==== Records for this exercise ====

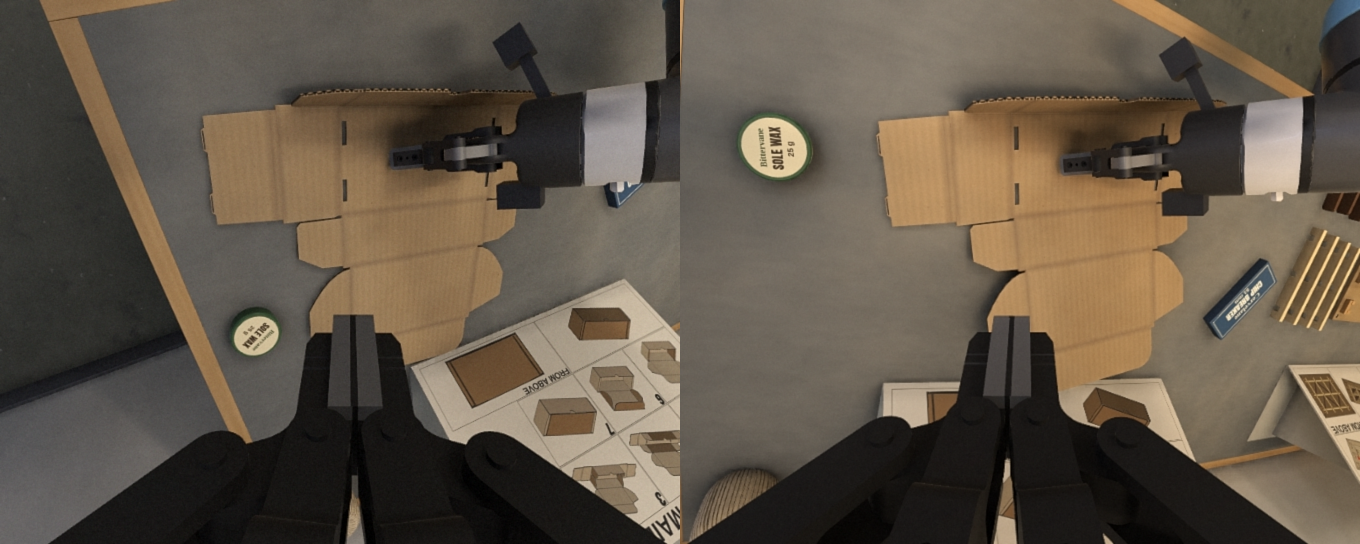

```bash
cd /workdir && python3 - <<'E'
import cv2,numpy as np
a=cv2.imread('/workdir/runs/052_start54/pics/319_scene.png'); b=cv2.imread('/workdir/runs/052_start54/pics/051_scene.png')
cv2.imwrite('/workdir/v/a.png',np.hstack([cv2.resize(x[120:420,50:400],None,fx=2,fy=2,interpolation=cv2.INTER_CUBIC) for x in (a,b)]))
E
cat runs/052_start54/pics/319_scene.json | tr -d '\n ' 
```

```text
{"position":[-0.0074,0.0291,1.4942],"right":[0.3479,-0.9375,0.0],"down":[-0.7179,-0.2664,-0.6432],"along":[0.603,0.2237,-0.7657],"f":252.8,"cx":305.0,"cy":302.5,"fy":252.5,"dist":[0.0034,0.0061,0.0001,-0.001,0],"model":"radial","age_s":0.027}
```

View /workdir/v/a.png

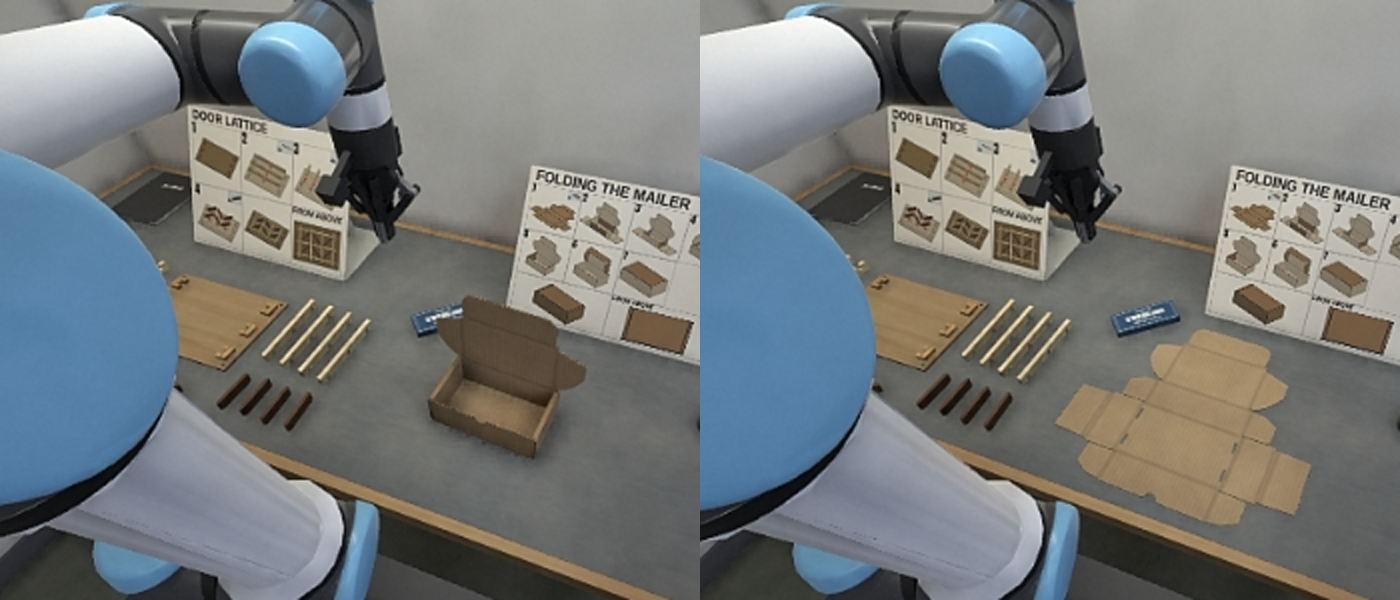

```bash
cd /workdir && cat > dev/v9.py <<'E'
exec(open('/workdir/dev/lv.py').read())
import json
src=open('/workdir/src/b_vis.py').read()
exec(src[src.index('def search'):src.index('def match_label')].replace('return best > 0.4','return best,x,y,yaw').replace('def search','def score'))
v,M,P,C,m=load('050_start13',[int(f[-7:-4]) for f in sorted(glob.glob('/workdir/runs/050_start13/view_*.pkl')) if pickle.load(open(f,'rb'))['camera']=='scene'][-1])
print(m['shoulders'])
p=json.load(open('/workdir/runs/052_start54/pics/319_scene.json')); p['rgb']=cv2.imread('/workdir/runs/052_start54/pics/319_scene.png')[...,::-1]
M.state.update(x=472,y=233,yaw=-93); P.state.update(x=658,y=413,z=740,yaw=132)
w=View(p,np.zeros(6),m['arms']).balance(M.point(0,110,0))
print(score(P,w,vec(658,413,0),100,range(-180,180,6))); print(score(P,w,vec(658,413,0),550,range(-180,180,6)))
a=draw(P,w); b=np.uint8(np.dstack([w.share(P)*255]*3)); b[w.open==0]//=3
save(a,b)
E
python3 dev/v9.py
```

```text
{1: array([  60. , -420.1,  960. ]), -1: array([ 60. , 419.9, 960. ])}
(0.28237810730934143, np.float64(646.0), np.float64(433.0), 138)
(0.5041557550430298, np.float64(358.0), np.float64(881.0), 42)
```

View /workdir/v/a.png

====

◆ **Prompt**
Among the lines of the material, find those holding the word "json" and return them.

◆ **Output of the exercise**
cat runs/052_start54/pics/319_scene.json | tr -d '\n ' 
import json
p=json.load(open('/workdir/runs/052_start54/pics/319_scene.json')); p['rgb']=cv2.imread('/workdir/runs/052_start54/pics/319_scene.png')[...,::-1]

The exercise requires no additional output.